In the case of In re Mallison, 36 Kan. 725, 14 Pac. 144, cited by the United States attorney, it was held that the waiver of a preliminary examination amounted to a waiver of the right to bail and also of the right to have the facts of the alleged offense examined into on a writ of habeas corpus.

The case of Benjamin v. State of Florida, 25 Fla. 675, 6 South. 433, also cited by the prosecution, correctly holds that, where a preliminary examination is waived by the prisoner and the waiver accepted by the magistrate, the prisoner is precluded thereafter from “asserting in any subsequent proceeding anything he could not have asserted if the examination had taken place, or, in other words, he is at least in the same situation as he' would be had an examination taken place; he cannot for his own advantage say that the examination did not take place, and on that ground attack the commitment which the magistrate may have adjudged. * * * ”

.In that case, however, it was distinctly held by the Supreme Court of Florida that the prisoner did not by waiving examination bar his right to apply for bail or to have a full inquiry .upon a writ of habeas corpus into the facts of the case. The Florida case is therefore not an authority in any respect for the position urged by the United States attorney and seems to me quite contrary to the views he urges. Indeed, I think it goes too far in apparently holding that after a waiver of examination the accused may on a writ of habeas corpus controvert facts which are stated in a complaint that is good upon its face.

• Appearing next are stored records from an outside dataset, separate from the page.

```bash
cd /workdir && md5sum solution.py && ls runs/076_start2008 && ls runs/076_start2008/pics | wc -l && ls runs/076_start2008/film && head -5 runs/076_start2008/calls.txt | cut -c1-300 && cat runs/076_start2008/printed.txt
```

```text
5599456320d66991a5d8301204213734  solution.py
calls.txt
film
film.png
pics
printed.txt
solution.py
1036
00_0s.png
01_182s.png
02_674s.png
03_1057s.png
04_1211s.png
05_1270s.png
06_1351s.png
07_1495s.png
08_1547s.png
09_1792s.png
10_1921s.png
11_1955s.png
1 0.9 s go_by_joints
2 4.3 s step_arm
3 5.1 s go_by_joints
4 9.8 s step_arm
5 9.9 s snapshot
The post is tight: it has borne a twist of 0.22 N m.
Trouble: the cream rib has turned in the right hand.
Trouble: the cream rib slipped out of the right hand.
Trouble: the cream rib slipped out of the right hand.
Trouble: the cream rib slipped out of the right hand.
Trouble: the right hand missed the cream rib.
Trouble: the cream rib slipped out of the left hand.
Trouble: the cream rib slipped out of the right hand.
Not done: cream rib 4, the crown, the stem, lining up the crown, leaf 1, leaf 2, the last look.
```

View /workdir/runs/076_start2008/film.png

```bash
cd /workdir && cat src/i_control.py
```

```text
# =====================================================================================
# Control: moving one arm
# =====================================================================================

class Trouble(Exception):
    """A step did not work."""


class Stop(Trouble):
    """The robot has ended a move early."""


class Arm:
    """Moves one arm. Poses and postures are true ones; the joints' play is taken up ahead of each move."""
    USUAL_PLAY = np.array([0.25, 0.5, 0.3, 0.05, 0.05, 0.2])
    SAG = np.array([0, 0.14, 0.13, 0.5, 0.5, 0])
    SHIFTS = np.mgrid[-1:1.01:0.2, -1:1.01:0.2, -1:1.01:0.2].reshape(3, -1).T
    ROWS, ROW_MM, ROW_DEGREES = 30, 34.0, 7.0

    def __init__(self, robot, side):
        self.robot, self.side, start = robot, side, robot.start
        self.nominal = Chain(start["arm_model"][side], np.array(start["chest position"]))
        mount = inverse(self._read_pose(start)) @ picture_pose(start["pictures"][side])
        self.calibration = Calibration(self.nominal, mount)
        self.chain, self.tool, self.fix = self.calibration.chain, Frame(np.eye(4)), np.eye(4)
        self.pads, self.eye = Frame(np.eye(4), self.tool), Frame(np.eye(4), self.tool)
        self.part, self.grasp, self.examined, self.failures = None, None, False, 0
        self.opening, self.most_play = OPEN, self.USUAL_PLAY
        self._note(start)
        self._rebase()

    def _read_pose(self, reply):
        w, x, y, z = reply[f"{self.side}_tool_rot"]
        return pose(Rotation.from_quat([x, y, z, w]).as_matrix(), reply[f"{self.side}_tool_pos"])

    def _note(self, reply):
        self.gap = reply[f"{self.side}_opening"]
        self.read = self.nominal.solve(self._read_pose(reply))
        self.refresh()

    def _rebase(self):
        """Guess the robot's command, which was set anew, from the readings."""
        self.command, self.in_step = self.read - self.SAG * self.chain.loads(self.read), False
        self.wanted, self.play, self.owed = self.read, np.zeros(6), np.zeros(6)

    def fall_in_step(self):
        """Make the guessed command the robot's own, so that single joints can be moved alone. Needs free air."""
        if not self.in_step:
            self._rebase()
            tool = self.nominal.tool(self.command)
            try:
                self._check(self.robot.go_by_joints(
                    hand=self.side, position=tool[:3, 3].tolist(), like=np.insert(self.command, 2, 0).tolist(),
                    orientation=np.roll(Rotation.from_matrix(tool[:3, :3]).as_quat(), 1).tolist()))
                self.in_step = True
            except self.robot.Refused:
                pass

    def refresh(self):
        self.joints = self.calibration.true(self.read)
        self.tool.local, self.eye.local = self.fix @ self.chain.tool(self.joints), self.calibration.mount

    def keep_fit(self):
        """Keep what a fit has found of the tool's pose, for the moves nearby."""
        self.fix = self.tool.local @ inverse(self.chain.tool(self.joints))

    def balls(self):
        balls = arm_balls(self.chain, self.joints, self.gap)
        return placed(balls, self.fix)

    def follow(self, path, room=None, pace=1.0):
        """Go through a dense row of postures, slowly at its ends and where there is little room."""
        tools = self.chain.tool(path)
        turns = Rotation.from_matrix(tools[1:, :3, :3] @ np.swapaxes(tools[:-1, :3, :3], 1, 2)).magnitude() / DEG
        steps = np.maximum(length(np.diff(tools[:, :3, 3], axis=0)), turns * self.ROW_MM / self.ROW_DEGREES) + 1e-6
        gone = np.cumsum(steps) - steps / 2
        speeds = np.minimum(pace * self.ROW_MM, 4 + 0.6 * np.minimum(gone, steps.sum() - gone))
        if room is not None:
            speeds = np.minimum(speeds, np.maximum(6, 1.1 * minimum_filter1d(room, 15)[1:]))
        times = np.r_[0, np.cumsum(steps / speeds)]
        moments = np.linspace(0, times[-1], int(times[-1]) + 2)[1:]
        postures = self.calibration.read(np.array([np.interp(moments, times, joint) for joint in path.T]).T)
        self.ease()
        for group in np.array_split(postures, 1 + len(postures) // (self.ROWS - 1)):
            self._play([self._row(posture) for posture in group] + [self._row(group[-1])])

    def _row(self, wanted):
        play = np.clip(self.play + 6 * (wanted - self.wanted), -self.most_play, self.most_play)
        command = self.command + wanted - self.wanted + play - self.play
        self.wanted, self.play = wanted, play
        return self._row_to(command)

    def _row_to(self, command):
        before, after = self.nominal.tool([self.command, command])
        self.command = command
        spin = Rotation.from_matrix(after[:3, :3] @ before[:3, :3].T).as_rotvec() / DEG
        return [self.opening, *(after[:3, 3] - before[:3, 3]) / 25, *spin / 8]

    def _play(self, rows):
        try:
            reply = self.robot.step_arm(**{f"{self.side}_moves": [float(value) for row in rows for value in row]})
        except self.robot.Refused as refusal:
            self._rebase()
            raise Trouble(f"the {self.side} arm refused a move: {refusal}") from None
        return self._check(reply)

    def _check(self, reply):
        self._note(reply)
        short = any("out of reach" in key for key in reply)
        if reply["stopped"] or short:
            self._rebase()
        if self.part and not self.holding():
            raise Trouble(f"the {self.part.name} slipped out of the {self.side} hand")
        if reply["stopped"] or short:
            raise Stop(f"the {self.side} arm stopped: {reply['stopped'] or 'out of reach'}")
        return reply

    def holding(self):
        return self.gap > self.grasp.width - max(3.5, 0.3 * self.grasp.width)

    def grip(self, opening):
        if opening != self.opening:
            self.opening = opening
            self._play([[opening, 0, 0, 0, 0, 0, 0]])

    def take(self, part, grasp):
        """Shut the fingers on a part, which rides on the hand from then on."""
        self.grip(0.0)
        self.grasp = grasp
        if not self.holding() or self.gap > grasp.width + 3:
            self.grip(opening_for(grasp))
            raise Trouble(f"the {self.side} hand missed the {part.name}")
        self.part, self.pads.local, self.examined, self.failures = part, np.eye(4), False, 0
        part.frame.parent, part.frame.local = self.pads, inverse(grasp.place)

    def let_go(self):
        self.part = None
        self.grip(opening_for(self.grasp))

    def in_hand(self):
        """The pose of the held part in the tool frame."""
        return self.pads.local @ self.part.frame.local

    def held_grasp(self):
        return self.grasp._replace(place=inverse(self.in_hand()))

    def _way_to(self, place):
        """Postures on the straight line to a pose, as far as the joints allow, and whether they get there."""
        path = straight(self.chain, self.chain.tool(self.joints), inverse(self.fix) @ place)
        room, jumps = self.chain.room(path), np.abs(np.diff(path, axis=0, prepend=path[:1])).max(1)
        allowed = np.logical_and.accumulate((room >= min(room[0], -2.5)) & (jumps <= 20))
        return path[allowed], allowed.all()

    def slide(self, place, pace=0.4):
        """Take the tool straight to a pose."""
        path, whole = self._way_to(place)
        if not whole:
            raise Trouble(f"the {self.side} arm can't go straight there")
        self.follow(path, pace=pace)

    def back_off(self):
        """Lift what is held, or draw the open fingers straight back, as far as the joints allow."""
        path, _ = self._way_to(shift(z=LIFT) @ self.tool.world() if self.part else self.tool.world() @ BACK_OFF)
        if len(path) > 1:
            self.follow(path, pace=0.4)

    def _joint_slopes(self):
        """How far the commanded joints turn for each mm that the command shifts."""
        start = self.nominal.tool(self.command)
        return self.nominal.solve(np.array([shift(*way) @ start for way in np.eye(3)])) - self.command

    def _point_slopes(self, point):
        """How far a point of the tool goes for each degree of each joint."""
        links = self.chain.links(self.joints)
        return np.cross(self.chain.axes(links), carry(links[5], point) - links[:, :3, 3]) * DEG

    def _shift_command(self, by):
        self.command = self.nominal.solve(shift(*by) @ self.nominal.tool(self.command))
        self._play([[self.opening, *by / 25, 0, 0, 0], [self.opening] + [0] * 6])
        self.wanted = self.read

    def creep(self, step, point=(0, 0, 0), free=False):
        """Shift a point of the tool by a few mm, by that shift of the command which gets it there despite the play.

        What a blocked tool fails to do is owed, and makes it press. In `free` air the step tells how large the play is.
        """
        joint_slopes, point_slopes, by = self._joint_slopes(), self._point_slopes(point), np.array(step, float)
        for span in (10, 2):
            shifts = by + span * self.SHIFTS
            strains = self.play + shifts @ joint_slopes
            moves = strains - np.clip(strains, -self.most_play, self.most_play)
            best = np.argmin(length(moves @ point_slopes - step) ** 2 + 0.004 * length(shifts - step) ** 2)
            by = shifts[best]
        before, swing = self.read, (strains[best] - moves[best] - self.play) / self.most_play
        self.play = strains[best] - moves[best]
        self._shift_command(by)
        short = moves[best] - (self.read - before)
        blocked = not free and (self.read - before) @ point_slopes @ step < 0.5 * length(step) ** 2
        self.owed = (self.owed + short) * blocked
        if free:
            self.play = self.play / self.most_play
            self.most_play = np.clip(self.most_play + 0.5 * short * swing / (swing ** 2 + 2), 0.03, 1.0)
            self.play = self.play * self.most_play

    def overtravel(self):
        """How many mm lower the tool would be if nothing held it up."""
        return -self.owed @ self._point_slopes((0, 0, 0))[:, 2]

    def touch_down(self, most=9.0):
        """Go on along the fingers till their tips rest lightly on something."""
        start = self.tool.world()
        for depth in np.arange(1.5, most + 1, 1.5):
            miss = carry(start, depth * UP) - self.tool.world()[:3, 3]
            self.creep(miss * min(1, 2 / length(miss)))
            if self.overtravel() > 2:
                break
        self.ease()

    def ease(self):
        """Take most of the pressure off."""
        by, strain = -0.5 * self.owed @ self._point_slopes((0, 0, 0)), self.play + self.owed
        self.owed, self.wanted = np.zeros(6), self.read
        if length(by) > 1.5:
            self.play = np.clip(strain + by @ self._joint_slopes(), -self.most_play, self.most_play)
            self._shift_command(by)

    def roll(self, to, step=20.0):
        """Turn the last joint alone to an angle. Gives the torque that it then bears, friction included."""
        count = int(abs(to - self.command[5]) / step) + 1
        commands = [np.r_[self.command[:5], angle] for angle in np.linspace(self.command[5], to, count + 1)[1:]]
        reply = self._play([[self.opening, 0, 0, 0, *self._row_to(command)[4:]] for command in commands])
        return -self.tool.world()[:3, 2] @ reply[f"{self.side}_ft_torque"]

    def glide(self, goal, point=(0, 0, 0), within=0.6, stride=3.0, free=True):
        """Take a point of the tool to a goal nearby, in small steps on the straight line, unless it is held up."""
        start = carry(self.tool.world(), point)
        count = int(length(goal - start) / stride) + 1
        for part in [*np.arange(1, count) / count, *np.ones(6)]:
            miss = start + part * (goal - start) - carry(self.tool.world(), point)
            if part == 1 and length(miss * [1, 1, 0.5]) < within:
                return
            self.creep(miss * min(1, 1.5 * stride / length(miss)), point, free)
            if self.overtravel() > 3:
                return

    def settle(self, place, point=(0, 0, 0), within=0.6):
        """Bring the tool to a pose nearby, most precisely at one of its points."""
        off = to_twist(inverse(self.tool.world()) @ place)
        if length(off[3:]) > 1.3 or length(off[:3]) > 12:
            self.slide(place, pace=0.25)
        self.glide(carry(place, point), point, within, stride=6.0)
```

The case of People ex rel. Perkins v. Moss, 187 N. Y. 410, 80 N. E. 383, 11 L. R. A. (N. S.) 528, 10 Ann. Cae. 309, correctly states the law. The court there said:

“If the information, which was laid before the magistrate, furnished no legal evidence of the commission of a crime by the relator, then he was illegally restrained of his liberty. If the facts shown did not warrant an inference by the magistrate of the existence of probable cause to believe that the crime charged had been committed, he was without jurisdiction to cause the arrest of the relator, and the latter was entitled to resort at once for his protection to the writ of habeas corpus. * * * He was not obliged to await an examination before the magistrate. The provision of the statute, in that respect, was for his benefit; in order that he might be informed of the charge and that he might have the opportunity to examine the witnesses and to make any statement in relation to the charge. • * * He could waive these proceedings, however, and immediately sue out the writs, that the legality pf his detention under arrest might be inquired into. * * * ”

The writ must be sustained, and the prisoner discharged.